For non-profit employers like Mr. Mulqueen, that sort of help is getting easier to find. This year, 92 Stanford University business students — 25% of the graduating class — will earn certificates in non-profit management. Closer to home, North Park has seen the number of students enrolled in graduate-level non-profit programs double since 2001, to 150 from 75. The number of Kellogg students majoring in the field has tripled in that period, to 22 from seven.

It's clear there's demand for graduates with MBA-style training in the non-profit world. What's less clear is why so many more students are willing to pursue a degree that's often expensive in order to get a job in such a modest-paying field.

"My mother's reaction was, 'You're supposed to go to business school to make more money, not less,' " says Sarah Zehr, a former Arthur Andersen consultant who used the Kellogg program as a springboard into an executive job at the Chicago Public Education Fund. "But when I was consulting, I was helping companies that make lots of money make more money, and now I help schools."

Most of the students aren't quite so selfless. According to Liz Livingston Howard, associate director of the Center for Nonprofit Management, about 70% of the 200-plus students who enroll in non-profit-related courses each year have no intention of seeking jobs in the non-profit sector. Most, she says, envision themselves as future board members or volunteers.

Financial concerns

Of the 30% who do plan to work in the non-profit world, most go first into the private sector, where they can earn enough to pay down student loans.

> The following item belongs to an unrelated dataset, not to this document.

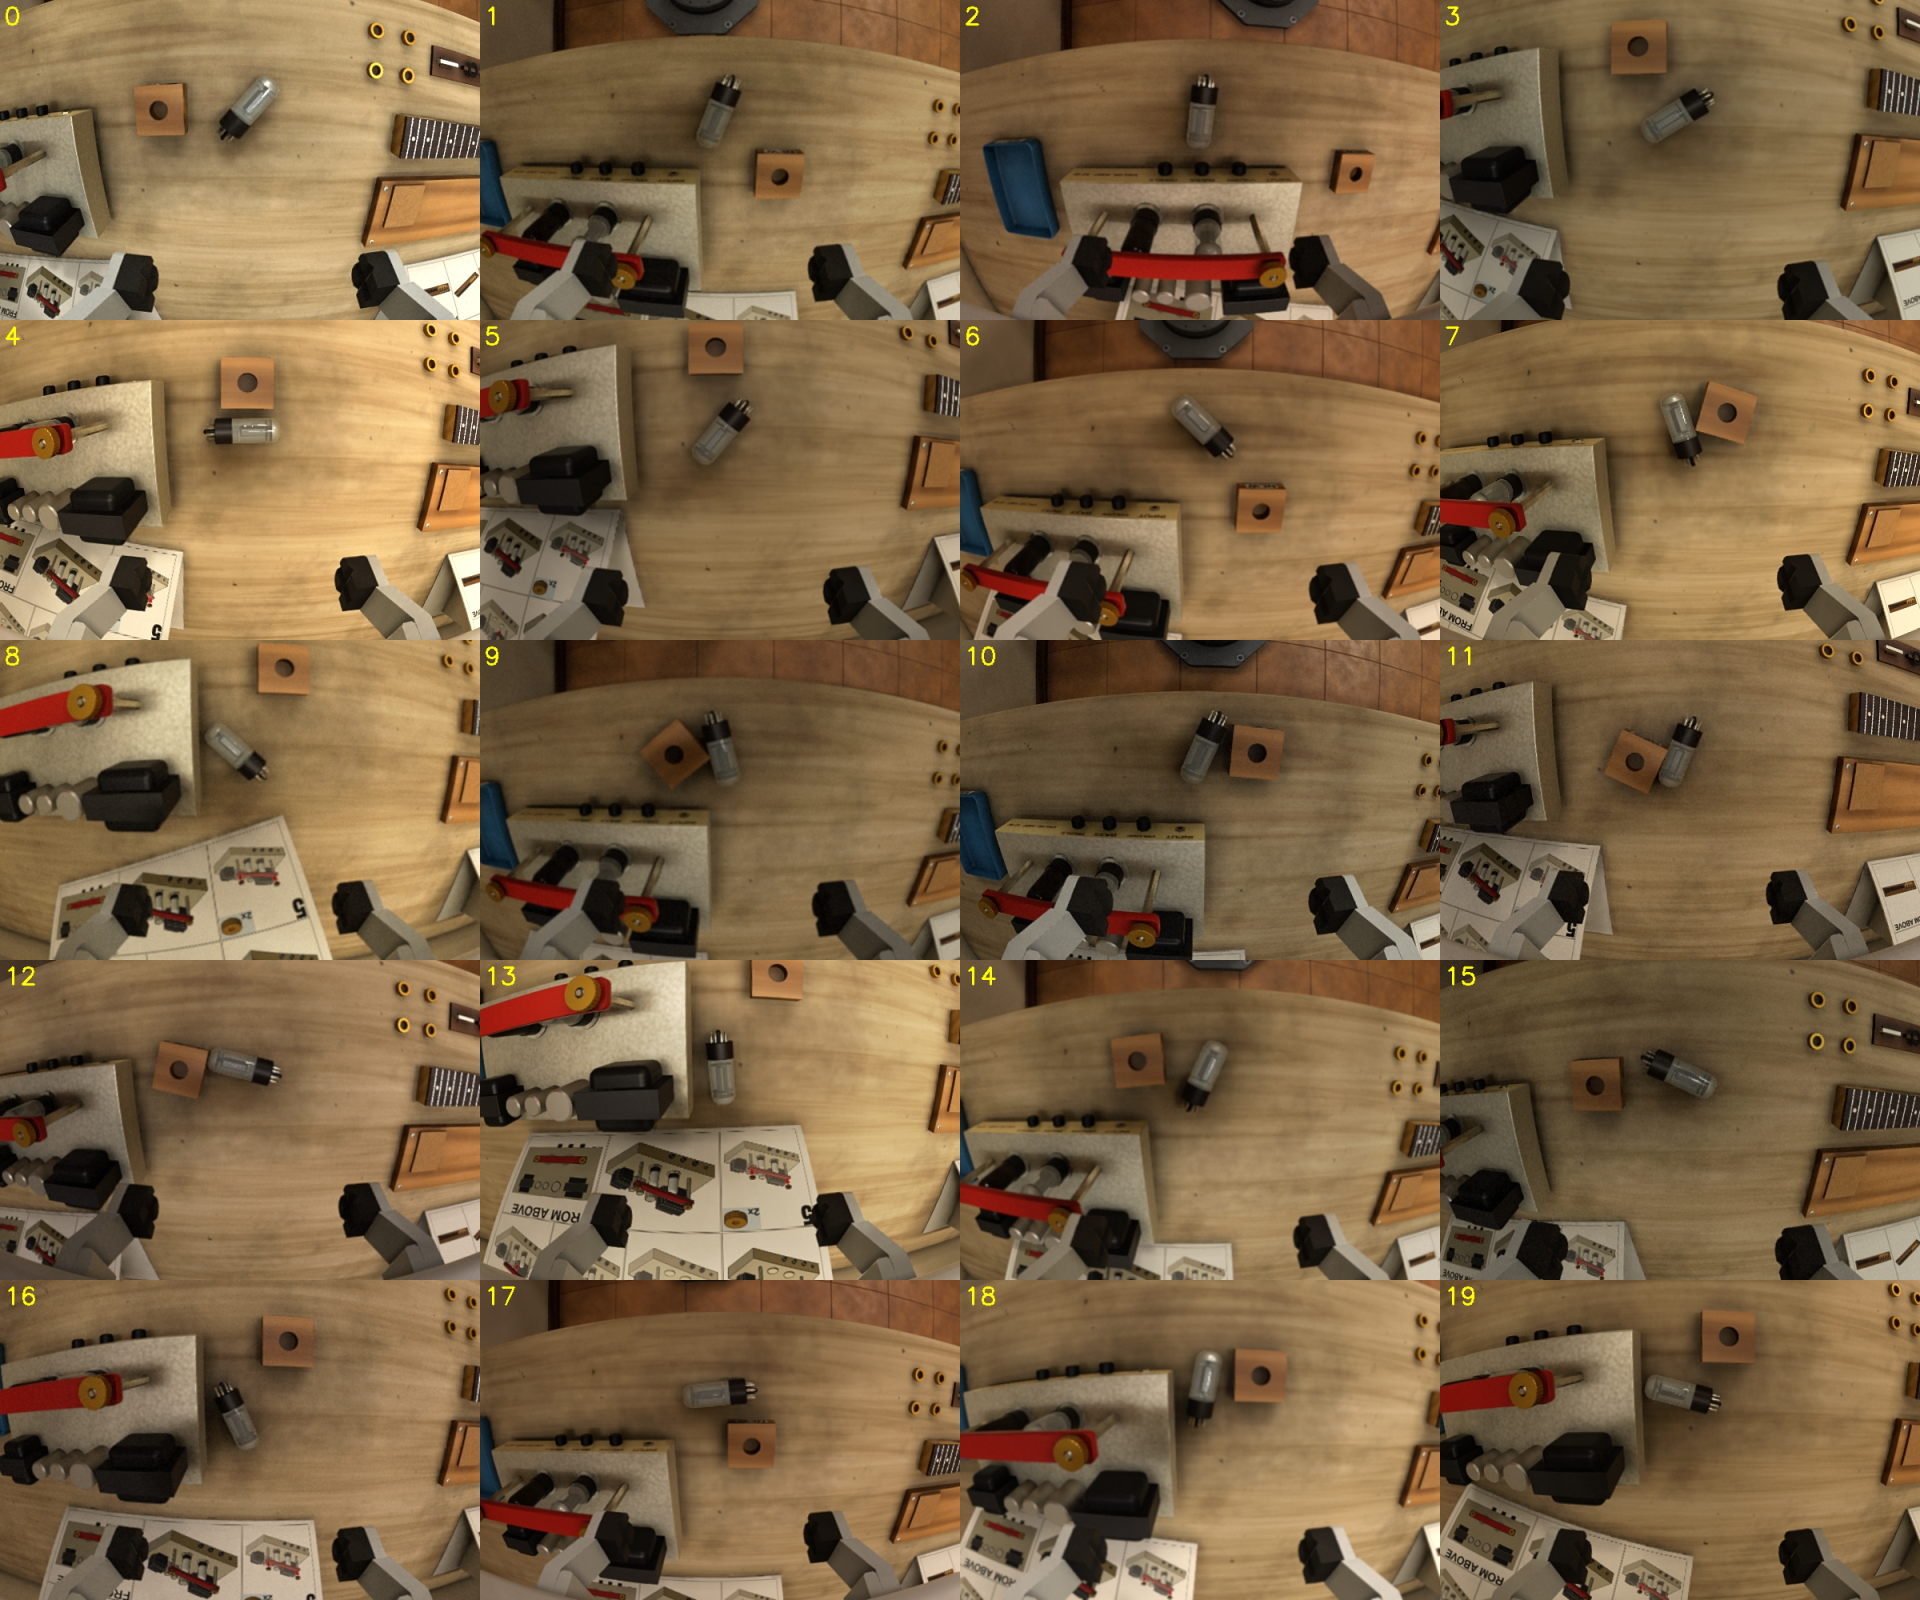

At Ms. Howard's Tuesday night class on "Marketing and Fund-raising for Non-profits," the mix of khaki-clad, business card-swapping, laptop-toting students probably doesn't differ much from those in any other course at the school.

This night, the class discussion is about the merits of various styles of solicitation letters. Ms. Howard tells the students they're "the best people to evaluate these letters because you are the potential donors, the targets."

One letter begins generically: "Dear friends."

"If I get one like that, I just throw it in the garbage," says Jesse Kane, a night student whose day job is with the corporate giving arm of GATX Corp., a Chicago-based railcar-leasing firm.

For some students, the discussion is hardly theoretical.

"Every day, it's like, 'Oh God, if we only did this, or knew about that,' " says Isabelle A. Bibbler, a second-year MBA student who spent four years at a Bay Area educational non-profit before enrolling at Kellogg. She intends to re-enter the sector as soon as she graduates.

It's clear she'll have choices: Kellogg recently forwarded 13 non-profit job listings — ranging from charitable-minded venture funds to the Nature Conservancy — to her e-mail box.

While Ms. Bibbler finds Kellogg's seven non-profit-related courses compelling — they range from "Board Governance" to "Mission, Strategy and Finance" — she's more interested in traditional MBA fields, like finance and marketing.

So, why bother with a program that specializes in non-profit management?

"I wanted to be sure I was going to a place with like-minded people," she says.